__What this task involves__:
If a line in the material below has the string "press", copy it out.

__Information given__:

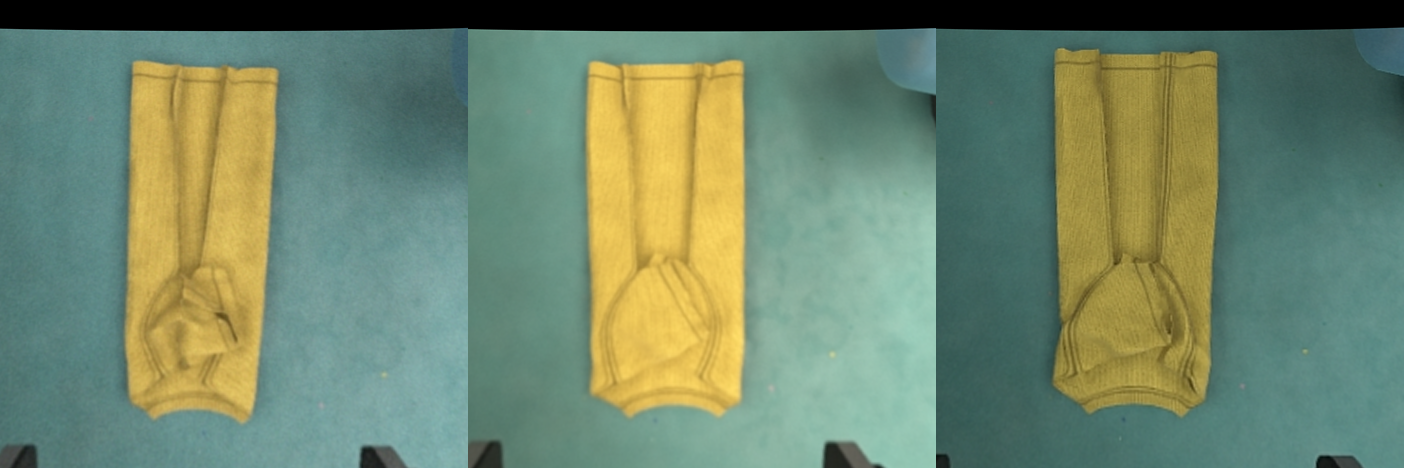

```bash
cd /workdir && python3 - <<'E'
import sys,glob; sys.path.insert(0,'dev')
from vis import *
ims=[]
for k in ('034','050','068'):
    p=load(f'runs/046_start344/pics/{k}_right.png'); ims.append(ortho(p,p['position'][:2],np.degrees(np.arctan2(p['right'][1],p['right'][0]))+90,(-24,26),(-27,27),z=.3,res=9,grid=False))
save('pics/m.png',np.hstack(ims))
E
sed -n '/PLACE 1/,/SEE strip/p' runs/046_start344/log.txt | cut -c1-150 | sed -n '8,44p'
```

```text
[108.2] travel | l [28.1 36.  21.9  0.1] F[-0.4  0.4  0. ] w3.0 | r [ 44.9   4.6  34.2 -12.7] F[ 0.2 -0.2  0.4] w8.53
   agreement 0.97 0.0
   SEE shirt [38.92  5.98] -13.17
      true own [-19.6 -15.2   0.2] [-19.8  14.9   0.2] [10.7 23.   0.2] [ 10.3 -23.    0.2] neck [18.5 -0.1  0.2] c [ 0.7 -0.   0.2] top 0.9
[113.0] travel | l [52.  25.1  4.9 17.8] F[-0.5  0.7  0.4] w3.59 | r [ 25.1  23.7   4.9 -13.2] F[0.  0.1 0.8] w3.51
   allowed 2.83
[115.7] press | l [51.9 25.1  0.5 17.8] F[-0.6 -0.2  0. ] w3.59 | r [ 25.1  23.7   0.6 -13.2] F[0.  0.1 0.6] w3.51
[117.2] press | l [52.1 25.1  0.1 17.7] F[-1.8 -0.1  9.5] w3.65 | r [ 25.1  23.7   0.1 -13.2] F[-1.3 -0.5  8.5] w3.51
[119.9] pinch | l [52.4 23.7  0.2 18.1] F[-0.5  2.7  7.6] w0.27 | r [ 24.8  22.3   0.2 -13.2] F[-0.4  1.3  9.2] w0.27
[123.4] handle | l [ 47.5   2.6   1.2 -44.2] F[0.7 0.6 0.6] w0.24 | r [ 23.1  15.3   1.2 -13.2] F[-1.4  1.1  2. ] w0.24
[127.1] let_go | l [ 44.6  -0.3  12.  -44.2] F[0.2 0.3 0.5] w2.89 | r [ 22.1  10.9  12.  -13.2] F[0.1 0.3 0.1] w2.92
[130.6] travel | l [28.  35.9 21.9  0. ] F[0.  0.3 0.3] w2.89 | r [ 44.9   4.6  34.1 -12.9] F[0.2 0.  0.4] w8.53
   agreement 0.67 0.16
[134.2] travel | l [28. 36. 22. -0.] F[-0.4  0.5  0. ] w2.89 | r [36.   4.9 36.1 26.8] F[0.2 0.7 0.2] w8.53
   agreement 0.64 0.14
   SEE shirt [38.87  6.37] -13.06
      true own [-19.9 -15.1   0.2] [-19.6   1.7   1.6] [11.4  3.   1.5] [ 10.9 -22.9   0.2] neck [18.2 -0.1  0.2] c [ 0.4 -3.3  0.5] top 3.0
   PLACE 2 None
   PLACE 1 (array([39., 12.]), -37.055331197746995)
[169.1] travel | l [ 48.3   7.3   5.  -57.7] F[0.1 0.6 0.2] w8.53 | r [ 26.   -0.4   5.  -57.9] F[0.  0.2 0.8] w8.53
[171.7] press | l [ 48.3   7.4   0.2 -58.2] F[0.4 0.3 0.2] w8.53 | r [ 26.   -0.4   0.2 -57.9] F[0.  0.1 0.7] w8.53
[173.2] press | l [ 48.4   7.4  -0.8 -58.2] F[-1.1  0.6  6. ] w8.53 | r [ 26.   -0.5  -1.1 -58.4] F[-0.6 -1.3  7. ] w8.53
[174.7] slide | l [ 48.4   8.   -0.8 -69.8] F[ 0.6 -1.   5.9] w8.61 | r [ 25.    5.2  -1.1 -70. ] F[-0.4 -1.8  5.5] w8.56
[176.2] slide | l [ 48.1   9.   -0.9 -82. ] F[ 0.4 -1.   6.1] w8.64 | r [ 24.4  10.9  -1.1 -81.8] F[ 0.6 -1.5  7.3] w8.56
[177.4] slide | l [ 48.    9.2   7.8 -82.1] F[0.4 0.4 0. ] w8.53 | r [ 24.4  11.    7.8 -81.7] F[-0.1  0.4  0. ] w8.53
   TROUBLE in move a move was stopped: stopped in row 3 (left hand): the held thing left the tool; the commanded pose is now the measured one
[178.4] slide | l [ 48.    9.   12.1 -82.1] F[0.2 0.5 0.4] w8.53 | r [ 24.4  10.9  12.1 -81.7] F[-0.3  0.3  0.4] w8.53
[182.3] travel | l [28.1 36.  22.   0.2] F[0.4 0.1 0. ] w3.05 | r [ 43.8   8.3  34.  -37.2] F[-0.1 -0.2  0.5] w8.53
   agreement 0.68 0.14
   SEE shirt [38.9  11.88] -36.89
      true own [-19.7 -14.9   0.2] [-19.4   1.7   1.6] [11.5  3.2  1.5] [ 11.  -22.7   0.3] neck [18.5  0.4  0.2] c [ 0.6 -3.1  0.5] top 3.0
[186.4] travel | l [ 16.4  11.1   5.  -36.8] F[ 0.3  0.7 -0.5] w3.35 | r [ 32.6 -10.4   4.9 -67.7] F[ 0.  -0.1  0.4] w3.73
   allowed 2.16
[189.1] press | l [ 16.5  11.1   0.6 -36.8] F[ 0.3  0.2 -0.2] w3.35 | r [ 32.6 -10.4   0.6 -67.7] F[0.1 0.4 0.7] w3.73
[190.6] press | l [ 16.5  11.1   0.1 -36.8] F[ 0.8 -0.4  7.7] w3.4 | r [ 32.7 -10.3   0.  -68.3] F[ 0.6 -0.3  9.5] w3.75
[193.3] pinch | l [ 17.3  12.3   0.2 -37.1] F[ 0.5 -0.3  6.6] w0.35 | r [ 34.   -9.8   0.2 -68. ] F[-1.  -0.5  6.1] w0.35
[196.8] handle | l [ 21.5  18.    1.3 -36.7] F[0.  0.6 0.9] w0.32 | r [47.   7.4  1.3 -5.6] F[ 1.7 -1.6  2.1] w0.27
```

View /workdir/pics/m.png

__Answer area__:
[115.7] press | l [51.9 25.1  0.5 17.8] F[-0.6 -0.2  0. ] w3.59 | r [ 25.1  23.7   0.6 -13.2] F[0.  0.1 0.6] w3.51
[117.2] press | l [52.1 25.1  0.1 17.7] F[-1.8 -0.1  9.5] w3.65 | r [ 25.1  23.7   0.1 -13.2] F[-1.3 -0.5  8.5] w3.51
[171.7] press | l [ 48.3   7.4   0.2 -58.2] F[0.4 0.3 0.2] w8.53 | r [ 26.   -0.4   0.2 -57.9] F[0.  0.1 0.7] w8.53
[173.2] press | l [ 48.4   7.4  -0.8 -58.2] F[-1.1  0.6  6. ] w8.53 | r [ 26.   -0.5  -1.1 -58.4] F[-0.6 -1.3  7. ] w8.53
[189.1] press | l [ 16.5  11.1   0.6 -36.8] F[ 0.3  0.2 -0.2] w3.35 | r [ 32.6 -10.4   0.6 -67.7] F[0.1 0.4 0.7] w3.73
[190.6] press | l [ 16.5  11.1   0.1 -36.8] F[ 0.8 -0.4  7.7] w3.4 | r [ 32.7 -10.3   0.  -68.3] F[ 0.6 -0.3  9.5] w3.75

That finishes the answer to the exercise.